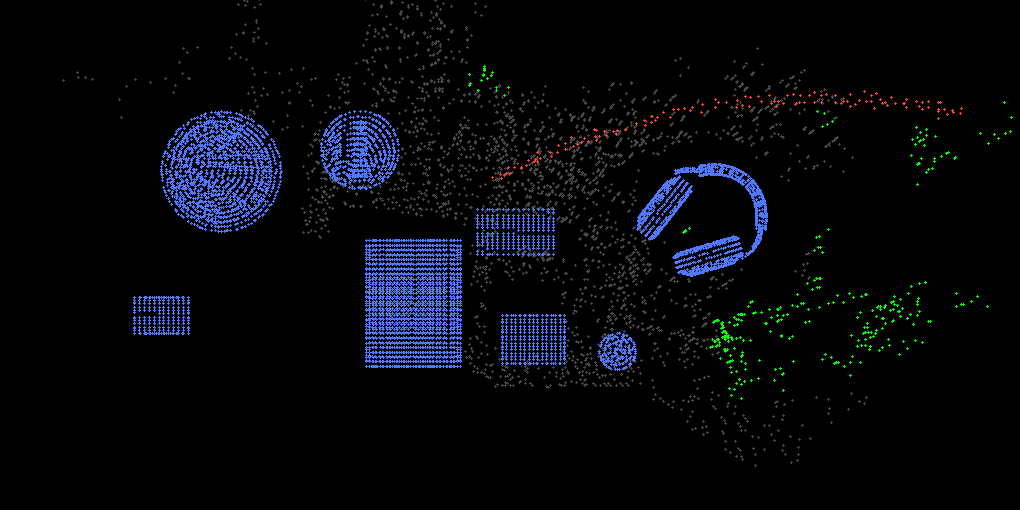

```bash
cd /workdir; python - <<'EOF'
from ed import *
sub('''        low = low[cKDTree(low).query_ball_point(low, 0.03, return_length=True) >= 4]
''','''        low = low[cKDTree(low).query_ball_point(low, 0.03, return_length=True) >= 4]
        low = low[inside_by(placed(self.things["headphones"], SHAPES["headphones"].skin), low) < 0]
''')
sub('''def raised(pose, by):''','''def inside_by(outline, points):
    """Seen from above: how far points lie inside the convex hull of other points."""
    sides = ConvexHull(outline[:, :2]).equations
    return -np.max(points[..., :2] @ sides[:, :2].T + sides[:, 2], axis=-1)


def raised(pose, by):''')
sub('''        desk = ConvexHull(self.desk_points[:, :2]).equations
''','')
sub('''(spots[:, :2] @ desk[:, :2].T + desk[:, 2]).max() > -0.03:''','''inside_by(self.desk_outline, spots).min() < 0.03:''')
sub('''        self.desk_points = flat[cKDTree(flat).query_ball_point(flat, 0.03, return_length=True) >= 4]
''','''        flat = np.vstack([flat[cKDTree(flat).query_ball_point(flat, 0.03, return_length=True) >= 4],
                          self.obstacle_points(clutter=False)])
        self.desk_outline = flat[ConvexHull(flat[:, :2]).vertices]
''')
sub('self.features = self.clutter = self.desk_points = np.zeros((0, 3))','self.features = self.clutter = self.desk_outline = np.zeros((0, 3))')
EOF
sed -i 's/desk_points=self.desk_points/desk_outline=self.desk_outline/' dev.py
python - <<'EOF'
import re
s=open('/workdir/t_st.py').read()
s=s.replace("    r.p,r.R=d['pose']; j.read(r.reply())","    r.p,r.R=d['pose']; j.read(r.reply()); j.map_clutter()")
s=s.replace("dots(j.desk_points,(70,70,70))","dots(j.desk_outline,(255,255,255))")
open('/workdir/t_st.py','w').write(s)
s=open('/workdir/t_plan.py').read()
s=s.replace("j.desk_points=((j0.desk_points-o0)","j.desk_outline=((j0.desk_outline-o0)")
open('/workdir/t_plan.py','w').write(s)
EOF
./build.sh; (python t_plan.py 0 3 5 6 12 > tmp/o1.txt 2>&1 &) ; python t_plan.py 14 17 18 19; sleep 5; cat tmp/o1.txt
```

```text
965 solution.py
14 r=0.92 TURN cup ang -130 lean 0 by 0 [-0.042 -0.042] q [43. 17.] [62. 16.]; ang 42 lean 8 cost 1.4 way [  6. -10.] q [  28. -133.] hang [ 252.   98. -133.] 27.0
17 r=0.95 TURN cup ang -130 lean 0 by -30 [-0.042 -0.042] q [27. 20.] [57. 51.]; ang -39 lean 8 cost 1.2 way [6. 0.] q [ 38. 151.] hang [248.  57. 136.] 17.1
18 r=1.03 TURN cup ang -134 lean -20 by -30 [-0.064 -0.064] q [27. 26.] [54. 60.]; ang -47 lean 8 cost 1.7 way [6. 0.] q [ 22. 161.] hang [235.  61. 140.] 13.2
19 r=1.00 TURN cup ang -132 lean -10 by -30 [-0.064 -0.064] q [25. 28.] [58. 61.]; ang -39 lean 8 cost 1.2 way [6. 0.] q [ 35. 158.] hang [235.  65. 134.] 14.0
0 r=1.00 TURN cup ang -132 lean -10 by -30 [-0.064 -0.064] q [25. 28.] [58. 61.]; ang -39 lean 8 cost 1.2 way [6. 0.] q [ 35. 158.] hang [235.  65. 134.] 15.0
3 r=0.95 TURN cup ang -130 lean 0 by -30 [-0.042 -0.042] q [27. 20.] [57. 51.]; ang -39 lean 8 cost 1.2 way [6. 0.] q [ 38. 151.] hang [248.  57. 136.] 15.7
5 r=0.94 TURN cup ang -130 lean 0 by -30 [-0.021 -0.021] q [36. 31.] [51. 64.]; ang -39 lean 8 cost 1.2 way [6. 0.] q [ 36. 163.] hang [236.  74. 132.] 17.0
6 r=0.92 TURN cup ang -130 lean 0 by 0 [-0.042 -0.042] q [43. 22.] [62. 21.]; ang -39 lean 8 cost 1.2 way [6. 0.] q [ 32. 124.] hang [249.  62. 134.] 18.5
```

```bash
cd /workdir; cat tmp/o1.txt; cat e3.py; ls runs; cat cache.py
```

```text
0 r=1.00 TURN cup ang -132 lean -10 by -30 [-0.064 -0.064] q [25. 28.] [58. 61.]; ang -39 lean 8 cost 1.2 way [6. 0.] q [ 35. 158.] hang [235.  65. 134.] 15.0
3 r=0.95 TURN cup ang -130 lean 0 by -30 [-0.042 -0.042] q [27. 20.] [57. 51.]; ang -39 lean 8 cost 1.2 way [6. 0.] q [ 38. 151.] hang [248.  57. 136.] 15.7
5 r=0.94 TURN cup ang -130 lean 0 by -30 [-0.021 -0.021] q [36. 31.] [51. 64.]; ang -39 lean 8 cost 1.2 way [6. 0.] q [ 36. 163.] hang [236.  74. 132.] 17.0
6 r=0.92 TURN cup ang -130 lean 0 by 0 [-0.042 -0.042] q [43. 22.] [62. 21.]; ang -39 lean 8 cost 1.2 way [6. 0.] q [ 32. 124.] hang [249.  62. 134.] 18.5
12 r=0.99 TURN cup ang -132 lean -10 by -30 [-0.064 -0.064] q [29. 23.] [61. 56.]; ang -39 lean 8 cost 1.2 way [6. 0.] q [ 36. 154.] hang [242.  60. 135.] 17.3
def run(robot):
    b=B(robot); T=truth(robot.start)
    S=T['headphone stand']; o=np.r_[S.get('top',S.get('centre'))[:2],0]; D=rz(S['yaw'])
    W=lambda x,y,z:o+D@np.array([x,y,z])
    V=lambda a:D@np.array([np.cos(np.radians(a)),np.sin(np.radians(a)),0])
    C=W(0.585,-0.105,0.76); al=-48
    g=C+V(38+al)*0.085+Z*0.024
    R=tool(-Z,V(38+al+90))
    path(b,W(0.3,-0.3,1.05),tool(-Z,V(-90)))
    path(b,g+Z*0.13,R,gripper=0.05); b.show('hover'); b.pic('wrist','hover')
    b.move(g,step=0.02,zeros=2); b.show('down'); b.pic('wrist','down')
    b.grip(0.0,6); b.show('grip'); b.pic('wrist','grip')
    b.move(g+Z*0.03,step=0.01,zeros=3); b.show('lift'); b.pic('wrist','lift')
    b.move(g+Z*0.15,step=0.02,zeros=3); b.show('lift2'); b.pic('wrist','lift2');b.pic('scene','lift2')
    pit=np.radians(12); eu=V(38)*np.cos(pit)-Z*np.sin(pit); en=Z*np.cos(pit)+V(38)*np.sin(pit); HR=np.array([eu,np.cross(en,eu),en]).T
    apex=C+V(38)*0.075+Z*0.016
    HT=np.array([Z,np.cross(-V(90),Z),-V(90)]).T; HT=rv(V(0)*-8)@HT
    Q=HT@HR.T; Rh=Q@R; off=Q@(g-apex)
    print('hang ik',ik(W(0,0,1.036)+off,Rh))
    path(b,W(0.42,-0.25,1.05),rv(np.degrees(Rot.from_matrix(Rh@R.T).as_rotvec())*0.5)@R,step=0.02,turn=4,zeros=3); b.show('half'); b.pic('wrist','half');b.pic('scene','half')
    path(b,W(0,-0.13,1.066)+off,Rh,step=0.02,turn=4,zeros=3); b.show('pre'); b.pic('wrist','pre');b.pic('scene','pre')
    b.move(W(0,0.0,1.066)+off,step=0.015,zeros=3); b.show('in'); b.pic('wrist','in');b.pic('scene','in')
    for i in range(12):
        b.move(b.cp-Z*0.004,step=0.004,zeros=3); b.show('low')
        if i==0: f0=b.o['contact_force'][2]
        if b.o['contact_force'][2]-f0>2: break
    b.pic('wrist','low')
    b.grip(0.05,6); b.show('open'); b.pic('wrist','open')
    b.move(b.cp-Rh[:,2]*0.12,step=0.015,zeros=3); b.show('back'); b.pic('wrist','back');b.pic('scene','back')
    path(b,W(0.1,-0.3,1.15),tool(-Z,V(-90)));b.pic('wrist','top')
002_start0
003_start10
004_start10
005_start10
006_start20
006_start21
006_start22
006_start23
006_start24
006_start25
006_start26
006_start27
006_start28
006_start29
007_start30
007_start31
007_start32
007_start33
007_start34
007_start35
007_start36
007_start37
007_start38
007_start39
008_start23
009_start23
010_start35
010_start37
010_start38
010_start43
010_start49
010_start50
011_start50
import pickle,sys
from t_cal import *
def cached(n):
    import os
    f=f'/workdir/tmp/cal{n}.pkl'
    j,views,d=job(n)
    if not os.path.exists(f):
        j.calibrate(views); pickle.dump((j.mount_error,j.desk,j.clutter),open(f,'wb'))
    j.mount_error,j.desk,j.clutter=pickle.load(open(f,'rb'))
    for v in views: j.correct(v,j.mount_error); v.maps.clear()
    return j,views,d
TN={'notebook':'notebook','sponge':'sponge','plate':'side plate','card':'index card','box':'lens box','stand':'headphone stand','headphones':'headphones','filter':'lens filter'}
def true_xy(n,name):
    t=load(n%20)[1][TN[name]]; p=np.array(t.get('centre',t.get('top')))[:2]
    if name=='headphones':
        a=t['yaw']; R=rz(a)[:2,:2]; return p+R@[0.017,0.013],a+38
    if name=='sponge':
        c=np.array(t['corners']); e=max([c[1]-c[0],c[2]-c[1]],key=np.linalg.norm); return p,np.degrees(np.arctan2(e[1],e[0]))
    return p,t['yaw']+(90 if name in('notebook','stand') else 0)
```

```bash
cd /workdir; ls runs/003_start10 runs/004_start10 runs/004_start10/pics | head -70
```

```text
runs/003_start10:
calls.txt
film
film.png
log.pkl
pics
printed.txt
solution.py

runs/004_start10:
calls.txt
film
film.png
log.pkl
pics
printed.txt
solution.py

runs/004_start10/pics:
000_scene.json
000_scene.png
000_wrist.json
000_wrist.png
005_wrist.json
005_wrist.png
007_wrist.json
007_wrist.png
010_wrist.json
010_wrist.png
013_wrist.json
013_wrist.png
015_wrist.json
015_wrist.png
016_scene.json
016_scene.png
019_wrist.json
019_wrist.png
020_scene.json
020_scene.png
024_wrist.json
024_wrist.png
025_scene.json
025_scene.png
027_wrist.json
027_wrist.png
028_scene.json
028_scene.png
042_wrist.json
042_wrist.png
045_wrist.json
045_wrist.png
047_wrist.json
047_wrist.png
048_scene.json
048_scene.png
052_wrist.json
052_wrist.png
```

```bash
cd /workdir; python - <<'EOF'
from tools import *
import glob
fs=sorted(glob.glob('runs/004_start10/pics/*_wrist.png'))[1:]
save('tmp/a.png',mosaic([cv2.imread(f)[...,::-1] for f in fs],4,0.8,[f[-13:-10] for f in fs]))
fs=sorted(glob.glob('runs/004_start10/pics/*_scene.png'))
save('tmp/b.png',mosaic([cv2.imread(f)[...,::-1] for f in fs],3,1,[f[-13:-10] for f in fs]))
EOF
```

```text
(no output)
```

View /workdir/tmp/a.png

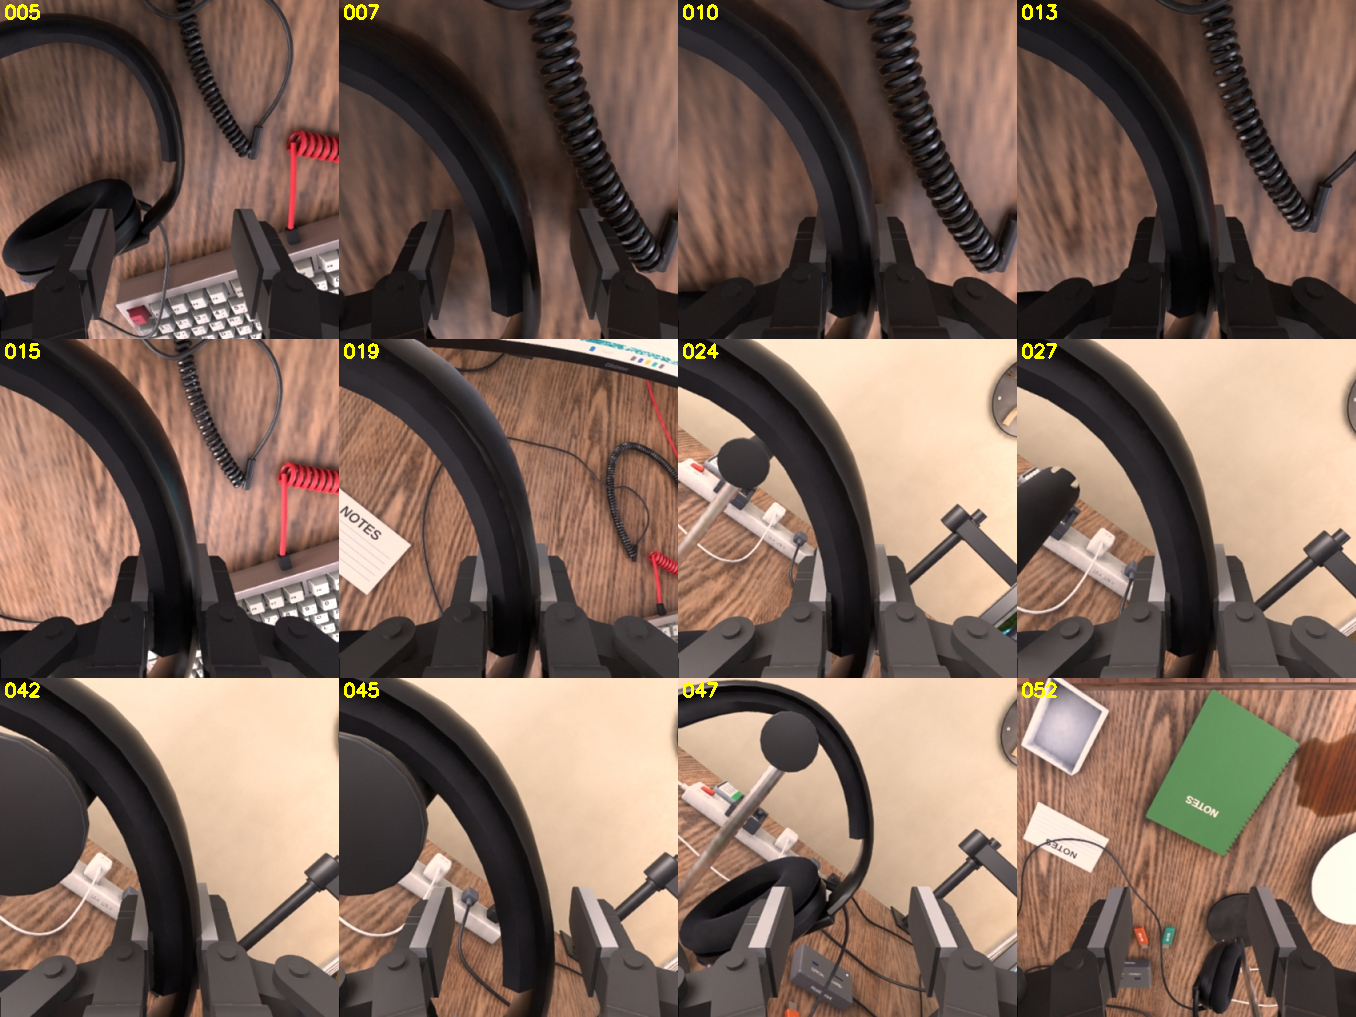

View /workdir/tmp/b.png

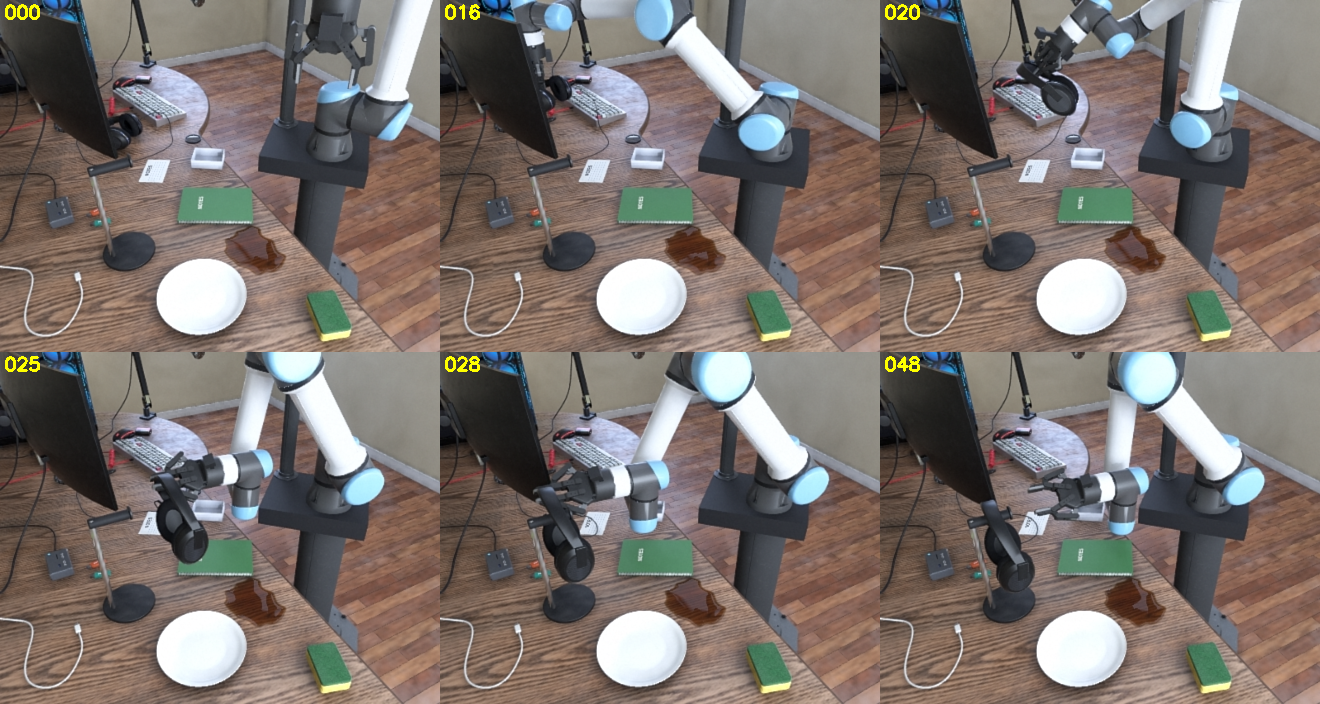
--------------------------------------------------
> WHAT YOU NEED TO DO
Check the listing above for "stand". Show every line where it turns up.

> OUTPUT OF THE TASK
    S=T['headphone stand']; o=np.r_[S.get('top',S.get('centre'))[:2],0]; D=rz(S['yaw'])
TN={'notebook':'notebook','sponge':'sponge','plate':'side plate','card':'index card','box':'lens box','stand':'headphone stand','headphones':'headphones','filter':'lens filter'}
    return p,t['yaw']+(90 if name in('notebook','stand') else 0)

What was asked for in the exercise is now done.